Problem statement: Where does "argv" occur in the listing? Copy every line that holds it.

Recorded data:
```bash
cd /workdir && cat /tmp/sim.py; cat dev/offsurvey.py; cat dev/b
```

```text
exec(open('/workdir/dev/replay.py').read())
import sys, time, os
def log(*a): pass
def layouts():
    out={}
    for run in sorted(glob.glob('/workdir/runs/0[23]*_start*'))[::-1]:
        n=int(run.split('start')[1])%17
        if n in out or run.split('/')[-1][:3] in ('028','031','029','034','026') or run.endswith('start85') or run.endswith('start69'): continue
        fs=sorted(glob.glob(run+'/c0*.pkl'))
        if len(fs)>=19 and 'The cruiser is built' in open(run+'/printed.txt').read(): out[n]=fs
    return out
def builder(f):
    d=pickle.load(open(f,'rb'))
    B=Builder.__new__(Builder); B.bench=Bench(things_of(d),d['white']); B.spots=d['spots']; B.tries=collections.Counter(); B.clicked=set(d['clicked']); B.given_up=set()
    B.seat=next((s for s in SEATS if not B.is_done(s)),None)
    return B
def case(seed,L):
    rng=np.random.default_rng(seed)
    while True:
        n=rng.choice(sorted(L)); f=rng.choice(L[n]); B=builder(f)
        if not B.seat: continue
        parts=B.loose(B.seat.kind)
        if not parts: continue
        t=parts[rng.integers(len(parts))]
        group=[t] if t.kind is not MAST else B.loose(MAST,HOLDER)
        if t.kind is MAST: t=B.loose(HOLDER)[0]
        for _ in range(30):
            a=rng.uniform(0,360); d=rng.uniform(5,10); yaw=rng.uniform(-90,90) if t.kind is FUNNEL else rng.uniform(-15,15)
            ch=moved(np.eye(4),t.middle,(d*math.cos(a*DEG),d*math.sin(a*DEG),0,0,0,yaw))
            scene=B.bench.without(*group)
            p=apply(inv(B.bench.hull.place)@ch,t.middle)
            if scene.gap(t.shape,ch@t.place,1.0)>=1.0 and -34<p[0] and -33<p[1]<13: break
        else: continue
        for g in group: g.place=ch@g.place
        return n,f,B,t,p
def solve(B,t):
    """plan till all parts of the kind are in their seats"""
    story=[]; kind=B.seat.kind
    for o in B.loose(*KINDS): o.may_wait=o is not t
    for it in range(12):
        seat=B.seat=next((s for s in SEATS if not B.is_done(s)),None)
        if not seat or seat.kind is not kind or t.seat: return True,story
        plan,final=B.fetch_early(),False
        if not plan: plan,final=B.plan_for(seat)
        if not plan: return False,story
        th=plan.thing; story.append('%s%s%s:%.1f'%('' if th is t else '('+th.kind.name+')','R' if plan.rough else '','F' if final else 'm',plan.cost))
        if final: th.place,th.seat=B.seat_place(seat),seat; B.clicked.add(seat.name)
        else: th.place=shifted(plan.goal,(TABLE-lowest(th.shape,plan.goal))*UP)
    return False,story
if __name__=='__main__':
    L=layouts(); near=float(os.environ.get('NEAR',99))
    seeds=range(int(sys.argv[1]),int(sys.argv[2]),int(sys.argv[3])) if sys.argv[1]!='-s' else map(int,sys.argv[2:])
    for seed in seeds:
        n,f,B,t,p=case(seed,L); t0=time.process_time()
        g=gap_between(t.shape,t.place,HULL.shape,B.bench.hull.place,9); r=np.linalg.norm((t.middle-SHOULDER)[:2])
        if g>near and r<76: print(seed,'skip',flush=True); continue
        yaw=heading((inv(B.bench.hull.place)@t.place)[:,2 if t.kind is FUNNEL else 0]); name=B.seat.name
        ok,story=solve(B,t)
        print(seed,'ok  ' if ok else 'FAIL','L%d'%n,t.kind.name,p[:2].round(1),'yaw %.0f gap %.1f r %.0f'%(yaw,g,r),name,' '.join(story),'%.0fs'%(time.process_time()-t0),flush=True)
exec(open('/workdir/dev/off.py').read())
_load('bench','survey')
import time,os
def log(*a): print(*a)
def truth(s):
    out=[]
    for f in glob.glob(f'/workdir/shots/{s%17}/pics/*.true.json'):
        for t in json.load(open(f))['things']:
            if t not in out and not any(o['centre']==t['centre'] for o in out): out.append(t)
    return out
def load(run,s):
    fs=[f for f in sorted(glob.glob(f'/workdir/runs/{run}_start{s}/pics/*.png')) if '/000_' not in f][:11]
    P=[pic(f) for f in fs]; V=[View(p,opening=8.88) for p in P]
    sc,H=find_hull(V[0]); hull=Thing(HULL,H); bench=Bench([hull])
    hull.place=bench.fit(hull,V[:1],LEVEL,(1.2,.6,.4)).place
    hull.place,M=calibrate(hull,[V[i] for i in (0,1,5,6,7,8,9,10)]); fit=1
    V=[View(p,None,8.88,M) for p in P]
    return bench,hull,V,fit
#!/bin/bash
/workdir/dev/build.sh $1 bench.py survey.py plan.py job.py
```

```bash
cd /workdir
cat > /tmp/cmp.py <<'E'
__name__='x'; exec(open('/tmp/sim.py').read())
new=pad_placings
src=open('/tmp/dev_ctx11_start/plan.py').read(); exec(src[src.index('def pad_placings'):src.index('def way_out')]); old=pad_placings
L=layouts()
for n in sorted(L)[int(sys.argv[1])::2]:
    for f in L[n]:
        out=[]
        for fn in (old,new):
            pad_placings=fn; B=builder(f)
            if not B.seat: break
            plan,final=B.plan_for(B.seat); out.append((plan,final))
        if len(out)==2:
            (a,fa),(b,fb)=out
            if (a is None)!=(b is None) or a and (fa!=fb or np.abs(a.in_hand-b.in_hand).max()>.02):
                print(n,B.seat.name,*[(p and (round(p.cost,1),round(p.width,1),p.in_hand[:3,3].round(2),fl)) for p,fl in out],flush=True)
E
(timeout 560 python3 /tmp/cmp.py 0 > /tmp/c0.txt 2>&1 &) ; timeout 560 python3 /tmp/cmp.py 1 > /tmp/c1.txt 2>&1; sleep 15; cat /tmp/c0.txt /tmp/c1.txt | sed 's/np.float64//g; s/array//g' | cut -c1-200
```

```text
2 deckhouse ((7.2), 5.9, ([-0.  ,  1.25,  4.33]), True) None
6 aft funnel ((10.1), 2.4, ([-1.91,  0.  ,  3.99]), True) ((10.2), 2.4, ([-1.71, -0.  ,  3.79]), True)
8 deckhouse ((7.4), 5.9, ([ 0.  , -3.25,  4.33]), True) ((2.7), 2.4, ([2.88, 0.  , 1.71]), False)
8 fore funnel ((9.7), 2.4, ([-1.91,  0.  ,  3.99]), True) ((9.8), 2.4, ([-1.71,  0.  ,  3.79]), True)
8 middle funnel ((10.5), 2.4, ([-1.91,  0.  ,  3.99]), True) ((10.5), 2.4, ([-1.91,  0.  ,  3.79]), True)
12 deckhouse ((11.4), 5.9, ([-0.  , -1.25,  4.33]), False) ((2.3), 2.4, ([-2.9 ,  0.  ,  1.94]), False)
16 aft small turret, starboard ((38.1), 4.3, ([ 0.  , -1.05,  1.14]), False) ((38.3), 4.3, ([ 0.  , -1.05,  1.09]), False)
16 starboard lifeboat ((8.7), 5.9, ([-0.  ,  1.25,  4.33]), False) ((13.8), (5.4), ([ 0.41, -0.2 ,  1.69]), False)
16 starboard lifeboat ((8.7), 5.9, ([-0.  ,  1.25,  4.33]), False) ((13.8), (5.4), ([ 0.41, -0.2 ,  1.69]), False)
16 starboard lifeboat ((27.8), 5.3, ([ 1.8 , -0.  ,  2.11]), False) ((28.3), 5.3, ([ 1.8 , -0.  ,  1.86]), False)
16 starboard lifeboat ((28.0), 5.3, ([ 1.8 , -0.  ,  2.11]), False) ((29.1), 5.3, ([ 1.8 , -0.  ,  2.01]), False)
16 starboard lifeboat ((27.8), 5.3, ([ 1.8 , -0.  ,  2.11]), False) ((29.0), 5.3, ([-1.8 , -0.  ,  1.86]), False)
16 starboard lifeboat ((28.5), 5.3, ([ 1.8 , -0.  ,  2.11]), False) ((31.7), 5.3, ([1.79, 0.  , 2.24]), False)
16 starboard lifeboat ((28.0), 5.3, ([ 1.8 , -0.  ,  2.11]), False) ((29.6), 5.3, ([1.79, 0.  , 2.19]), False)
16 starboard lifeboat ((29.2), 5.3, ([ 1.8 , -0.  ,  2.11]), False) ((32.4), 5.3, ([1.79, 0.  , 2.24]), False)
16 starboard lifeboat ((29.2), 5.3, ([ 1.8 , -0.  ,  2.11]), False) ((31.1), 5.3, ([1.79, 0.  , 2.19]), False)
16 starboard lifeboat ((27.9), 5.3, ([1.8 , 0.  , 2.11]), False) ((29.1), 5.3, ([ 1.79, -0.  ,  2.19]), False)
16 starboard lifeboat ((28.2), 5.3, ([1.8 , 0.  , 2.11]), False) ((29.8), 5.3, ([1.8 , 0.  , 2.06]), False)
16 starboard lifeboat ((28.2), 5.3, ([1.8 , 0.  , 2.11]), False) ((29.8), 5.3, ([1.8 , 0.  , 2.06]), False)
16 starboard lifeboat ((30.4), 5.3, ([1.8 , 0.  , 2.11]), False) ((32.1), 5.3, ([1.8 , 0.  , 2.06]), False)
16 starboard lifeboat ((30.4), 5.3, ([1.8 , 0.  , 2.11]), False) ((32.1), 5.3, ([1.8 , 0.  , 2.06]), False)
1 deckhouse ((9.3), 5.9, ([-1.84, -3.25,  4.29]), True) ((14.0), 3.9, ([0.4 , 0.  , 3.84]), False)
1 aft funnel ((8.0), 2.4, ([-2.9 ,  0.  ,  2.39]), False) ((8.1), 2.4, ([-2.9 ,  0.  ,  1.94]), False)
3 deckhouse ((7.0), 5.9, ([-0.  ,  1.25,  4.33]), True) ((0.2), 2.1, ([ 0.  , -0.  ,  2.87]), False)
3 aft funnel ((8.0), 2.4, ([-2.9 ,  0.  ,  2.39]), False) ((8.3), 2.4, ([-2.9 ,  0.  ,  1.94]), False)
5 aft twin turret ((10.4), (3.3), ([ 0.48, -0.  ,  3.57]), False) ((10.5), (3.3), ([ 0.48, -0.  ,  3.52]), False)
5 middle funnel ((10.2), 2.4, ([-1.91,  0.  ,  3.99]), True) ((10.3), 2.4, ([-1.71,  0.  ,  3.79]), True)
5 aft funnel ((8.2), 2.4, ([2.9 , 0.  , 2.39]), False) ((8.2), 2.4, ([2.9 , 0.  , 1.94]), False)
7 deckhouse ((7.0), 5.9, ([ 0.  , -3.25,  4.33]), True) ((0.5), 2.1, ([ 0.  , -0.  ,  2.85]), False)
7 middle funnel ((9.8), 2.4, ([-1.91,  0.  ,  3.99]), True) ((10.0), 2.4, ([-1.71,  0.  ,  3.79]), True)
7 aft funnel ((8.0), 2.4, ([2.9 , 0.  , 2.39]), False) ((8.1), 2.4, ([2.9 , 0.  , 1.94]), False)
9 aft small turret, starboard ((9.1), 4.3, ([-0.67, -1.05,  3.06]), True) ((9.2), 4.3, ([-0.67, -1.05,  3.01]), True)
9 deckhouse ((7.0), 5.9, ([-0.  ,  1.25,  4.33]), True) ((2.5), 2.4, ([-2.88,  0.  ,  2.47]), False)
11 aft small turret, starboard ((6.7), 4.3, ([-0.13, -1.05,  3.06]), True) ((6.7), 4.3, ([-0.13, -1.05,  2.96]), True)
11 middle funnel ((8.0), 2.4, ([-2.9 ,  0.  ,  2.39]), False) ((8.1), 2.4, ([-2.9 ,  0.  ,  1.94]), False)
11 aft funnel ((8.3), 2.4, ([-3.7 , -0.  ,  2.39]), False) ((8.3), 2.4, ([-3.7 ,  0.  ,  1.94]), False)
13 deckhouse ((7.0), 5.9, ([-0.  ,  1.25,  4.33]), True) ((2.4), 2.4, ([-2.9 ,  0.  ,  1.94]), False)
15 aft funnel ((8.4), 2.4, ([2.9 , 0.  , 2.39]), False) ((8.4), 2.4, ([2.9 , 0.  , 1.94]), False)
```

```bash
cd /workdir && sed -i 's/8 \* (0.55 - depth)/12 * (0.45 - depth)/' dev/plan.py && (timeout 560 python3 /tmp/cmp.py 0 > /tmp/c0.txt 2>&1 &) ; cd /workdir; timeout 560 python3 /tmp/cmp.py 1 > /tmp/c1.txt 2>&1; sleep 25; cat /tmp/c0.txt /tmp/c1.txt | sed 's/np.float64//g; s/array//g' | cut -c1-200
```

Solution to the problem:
    seeds=range(int(sys.argv[1]),int(sys.argv[2]),int(sys.argv[3])) if sys.argv[1]!='-s' else map(int,sys.argv[2:])
for n in sorted(L)[int(sys.argv[1])::2]:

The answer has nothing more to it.